Gli stili d'arredo spiegati: riconoscerli, mescolarli
Mid-century, scandinavo, japandi, industriale, mediterraneo, memphis: i segni per riconoscere ogni stile — e le regole per mescolarli.
I nomi degli stili servono meno a classificare che a scegliere: riconoscere uno stile significa sapere cosa sta insieme — e dunque cosa si può mescolare. Ecco i sei che strutturano l'arredo attuale, ciascuno con i suoi segni distintivi, le sue materie e i suoi pezzi di riferimento.
Mid-century: i piedi a compasso e il teak
Nato tra il 1945 e il 1965, dalle botteghe danesi agli studi californiani. I suoi segni: piedi affusolati o a compasso, teak e noce, forme organiche — il tavolo Noguchi ne è il manifesto. La madia bassa è il suo pezzo regina, la DSW degli Eames la sua sedia. È lo stile più liquido del mercato vintage: tutto si trova, tutto si rivende. I suoi interni sono raccolti nella nostra pagina mid-century.
Scandinavo: prima la luce
Il cugino nordico del precedente, pensato per inverni senza sole: legni chiari (rovere, betulla), pareti bianco sporco, lana e pelli, linee morbide. La Wishbone di Wegner lo riassume: artigianato visibile, comfort senza ostentazione. Come riconoscerlo: nulla vi brilla, tutto è opaco e tattile. I suoi interni sono nella pagina scandinavo.
Japandi: l'incontro
La contrazione di Giappone e Scandinavia dice tutto: stessi legni, stesse fibre, ma linee più basse, palette più sorda — beige, grège, bruno — e il vuoto come materiale a pieno titolo. È lo stile che esige meno mobili e più disciplina: il decluttering ne fa strutturalmente parte. I suoi interni sono nella pagina japandi.
Industriale: l'officina assunta
Metallo nero, legno grezzo, cuoio patinato, vetro retinato: il vocabolario delle fabbriche e delle officine passato dal lato dell'abitare. I suoi segni: strutture a vista, ruote, sgabelli da fabbrica, grigio antracite sullo sfondo. La sua deriva nota: il total look che trasforma il salotto in scenografia da loft campione. Funziona meglio come accento — una lampada da officina, un tavolo da mestiere — che steso da parete a parete.
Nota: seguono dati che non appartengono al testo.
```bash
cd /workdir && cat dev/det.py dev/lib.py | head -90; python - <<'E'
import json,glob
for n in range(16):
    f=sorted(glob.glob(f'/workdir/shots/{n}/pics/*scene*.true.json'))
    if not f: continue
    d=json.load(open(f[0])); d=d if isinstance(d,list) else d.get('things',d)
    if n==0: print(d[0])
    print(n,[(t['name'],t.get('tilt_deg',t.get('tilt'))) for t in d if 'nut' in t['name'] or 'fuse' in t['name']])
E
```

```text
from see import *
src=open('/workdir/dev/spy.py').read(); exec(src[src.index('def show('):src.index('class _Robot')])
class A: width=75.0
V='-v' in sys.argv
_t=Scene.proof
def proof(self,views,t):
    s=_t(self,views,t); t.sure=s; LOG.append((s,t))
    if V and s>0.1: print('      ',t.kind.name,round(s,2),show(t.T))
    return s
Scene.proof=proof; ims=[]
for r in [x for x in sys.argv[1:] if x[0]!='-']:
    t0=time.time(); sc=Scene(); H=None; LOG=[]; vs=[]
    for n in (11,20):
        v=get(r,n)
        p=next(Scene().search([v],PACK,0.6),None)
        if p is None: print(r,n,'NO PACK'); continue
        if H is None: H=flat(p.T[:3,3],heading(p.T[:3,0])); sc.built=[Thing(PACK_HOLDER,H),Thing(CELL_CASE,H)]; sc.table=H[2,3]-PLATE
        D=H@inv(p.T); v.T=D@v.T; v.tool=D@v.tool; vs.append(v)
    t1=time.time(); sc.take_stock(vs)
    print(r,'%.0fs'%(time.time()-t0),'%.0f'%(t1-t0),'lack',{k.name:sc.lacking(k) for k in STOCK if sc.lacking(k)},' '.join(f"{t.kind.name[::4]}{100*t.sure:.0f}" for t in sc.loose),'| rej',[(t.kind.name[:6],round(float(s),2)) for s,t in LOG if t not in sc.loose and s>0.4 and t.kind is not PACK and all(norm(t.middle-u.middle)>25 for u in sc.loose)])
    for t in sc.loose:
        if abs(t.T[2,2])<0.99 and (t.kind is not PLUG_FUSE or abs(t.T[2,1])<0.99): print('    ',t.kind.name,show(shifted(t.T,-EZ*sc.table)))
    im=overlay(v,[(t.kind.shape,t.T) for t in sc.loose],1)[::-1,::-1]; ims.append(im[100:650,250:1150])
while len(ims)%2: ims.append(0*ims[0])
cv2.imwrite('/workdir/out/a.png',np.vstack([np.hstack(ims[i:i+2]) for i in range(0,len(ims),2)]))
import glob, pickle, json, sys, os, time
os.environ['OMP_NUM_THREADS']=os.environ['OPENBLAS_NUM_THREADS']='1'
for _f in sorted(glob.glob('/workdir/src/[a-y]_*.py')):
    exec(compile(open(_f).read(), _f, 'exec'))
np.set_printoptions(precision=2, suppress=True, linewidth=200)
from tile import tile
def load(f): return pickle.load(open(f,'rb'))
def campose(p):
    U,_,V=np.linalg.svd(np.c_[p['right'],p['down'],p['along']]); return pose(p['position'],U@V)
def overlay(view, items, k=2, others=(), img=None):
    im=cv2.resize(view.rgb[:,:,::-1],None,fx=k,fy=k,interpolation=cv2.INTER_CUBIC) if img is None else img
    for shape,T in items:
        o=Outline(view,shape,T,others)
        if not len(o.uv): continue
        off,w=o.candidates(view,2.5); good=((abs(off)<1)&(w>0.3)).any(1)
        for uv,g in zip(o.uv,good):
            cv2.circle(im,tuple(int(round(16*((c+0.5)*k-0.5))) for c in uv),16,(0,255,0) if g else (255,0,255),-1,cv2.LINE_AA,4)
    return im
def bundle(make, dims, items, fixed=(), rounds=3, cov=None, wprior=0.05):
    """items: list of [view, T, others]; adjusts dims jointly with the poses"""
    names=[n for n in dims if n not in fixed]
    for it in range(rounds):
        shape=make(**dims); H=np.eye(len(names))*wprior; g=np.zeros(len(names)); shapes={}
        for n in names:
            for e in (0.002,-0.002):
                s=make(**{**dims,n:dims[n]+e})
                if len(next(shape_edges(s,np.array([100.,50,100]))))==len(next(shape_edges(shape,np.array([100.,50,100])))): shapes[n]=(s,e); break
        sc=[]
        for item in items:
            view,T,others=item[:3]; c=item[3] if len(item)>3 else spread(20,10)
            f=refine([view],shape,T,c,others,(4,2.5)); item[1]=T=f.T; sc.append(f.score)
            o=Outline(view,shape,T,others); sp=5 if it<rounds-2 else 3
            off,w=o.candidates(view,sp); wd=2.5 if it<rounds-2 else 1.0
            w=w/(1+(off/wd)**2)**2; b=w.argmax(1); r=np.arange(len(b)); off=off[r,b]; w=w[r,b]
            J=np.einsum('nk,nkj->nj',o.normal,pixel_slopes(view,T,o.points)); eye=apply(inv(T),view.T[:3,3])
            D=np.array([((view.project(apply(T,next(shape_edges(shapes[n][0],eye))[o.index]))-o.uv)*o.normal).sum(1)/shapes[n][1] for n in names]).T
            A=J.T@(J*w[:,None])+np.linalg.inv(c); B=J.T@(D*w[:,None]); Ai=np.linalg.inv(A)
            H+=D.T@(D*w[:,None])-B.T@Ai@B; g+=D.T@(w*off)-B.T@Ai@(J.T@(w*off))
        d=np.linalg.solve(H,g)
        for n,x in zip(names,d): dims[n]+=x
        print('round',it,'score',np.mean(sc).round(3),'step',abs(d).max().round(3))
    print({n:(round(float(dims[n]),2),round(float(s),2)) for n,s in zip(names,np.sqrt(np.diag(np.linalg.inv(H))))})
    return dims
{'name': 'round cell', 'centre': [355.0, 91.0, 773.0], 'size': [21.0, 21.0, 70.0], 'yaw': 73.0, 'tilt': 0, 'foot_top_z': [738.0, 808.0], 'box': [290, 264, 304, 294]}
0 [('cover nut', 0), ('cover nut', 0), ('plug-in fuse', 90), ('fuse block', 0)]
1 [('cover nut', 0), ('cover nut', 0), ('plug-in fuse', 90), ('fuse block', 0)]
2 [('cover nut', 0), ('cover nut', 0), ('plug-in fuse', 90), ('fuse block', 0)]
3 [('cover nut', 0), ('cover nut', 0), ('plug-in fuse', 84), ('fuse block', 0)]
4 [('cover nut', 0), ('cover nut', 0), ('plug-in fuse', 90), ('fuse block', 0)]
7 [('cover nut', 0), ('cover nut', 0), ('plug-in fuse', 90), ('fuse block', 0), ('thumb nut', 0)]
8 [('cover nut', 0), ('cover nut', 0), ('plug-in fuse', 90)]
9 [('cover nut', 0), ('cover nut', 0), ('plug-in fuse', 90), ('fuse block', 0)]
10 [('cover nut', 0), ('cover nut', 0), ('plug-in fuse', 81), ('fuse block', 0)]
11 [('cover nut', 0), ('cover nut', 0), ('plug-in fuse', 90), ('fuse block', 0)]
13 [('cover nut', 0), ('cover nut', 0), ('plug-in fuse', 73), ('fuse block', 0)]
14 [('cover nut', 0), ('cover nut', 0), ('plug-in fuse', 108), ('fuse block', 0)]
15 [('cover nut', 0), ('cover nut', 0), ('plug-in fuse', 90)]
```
Mediterraneo: la terra e la calce
Pareti a calce, terracotta al suolo e nelle tinte, legni sbiancati, rattan e ceramiche: lo stile che attraversa la Spagna, la Grecia e il sud dell'Italia. Come riconoscerlo: i colori sembrano passati al sole, le superfici sono irregolari e il bianco non vi è mai freddo. I suoi interni sono nella pagina mediterraneo.
Memphis: il colore come manifesto
Milano, 1981: il gruppo fondato da Ettore Sottsass fa saltare il buon gusto — laminati stampati, forme primarie impilate, colori netti senza gerarchia. L'Ultrafragola di Sottsass, anteriore al gruppo, ne annuncia lo spirito; la poltrona Proust di Mendini, cugina di Alchimia, condivide la stessa insolenza puntinista. Memphis non si vive in total look: si dosa, un pezzo per interno, come una punteggiatura. I suoi interni sono nella pagina memphis.
Mescolarli senza che la stanza si contraddica
La regola dei decoratori: uno stile dominante che dà il fondo — i grandi mobili, le pareti — e uno o due accenti venuti da altrove. I ponti naturali aiutano: mid-century e scandinavo condividono i legni e si sposano senza cuciture; japandi e mediterraneo condividono fibre e intonaci; l'industriale scaldato dal cuoio raggiunge il mid-century. Gli elettroni liberi — memphis, il cromo anni Settanta, l'Art déco — si invitano all'oggetto: uno specchio, una lampada, una poltrona.
Il consiglio Beyit
Lo stile di un mobile si legge nei suoi piedi: compasso affusolato = mid-century, slitta in tubolare cromato = Bauhaus tubolare, pattino di legno chiaro = scandinavo, basamento laccato geometrico = memphis. Davanti a un pezzo sconosciuto, guardate il basso prima dell'alto — è il test più affidabile del mercato vintage.